The usual inhabitants garnish a comment not a pullover. In the Methow these would be crows, ravens, magpies, juncos, quail and flickers. And on our 80 mile romp, we saw many of each. With practice your eye instantly pattern matches bird silhouettes to ones you know and ones that are different. It’s the different ones you stop to check out.

We saw many Bald Eagles, both adults and subadults, Red-tailed Hawks and Kestrels. Often we stop for these diurnal raptors. They are our specialty and we never tire of observing their behavior. Some were hunting from power poles, feasting on road kill deer, and perched along the river

The talk is about the bird you would like to see.
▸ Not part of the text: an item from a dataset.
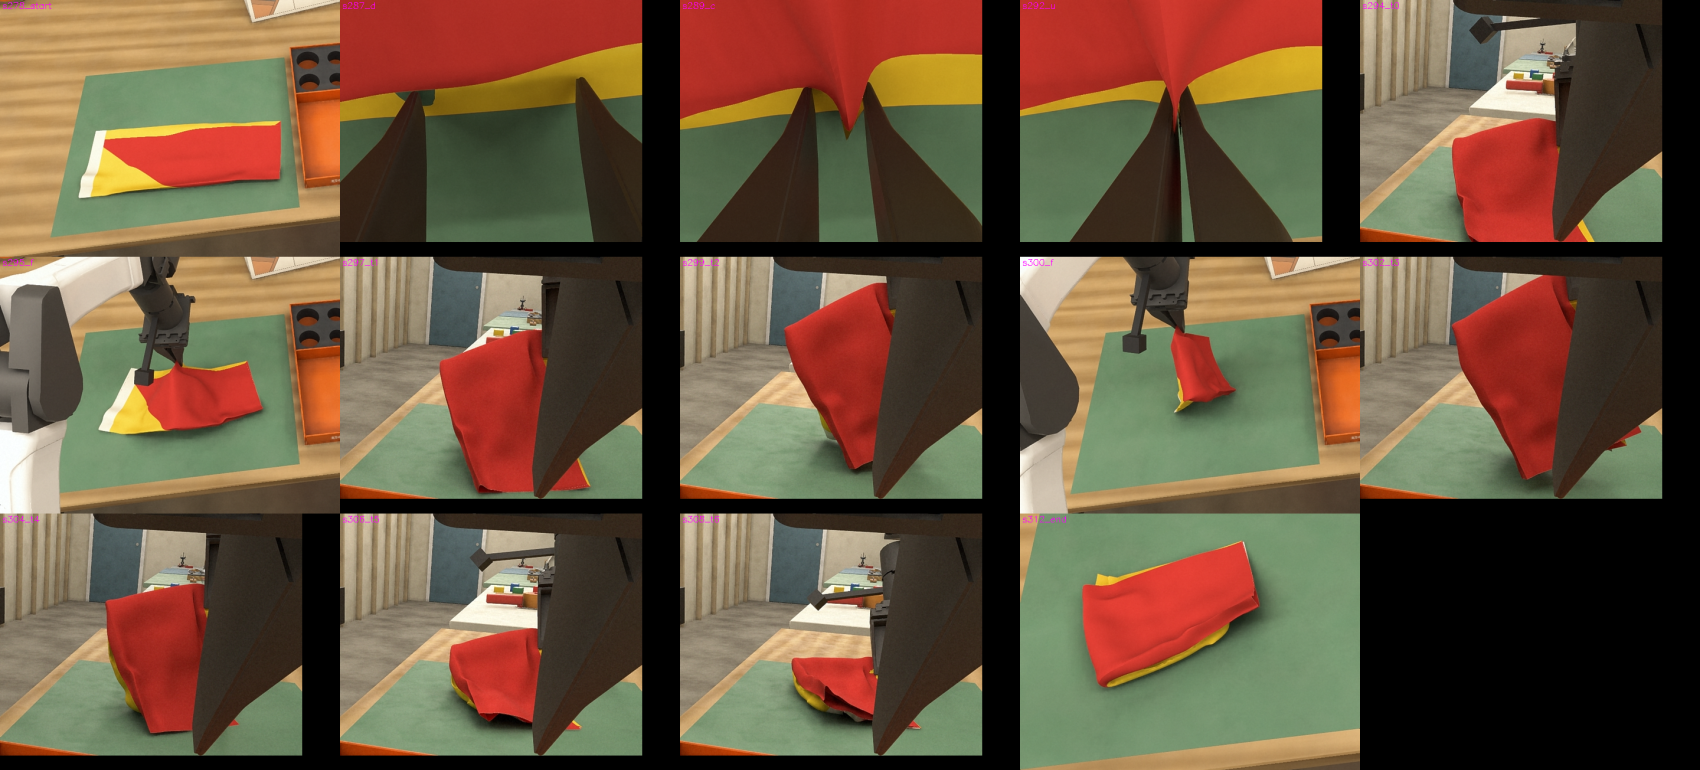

We were chatting about the Northern Shrike and amazingly we saw two. Scattered among the Red-tailed Hawk sightings were two beautiful Rough-legged Hawks.

Right at the reported spot, we sighted a dozen Pine Grosbeaks. Males, females and juveniles, all hanging out in a big cottonwood tree. We do not see them often and they were quite the treat.

But the fun was not over. A funny shape perched on the top of a branch got our attention. Northern Pygmy Owl!

Northern Pygmy Owl

Northern Pygmy Owl

The dogs were getting bored so we stopped for a hike. Another Northern Pygmy Owl sighting. We were flabbergasted at seeing two of these tiny owls in one trip. Clinging to a fir-tree was a White Breasted Nuthatch. Cute beyond cute. We heard a pounding noise and just around the bend was a Hairy Woodpecker working an Aspen tree for bugs.

Hairy Woodpecker

Hairy Woodpecker

On the return trip home we spotted a flock of three dozen wild turkeys and two Cooper Hawks. One was a juvenile female and the second was an adult male. Both hunting orchard mice from fence posts.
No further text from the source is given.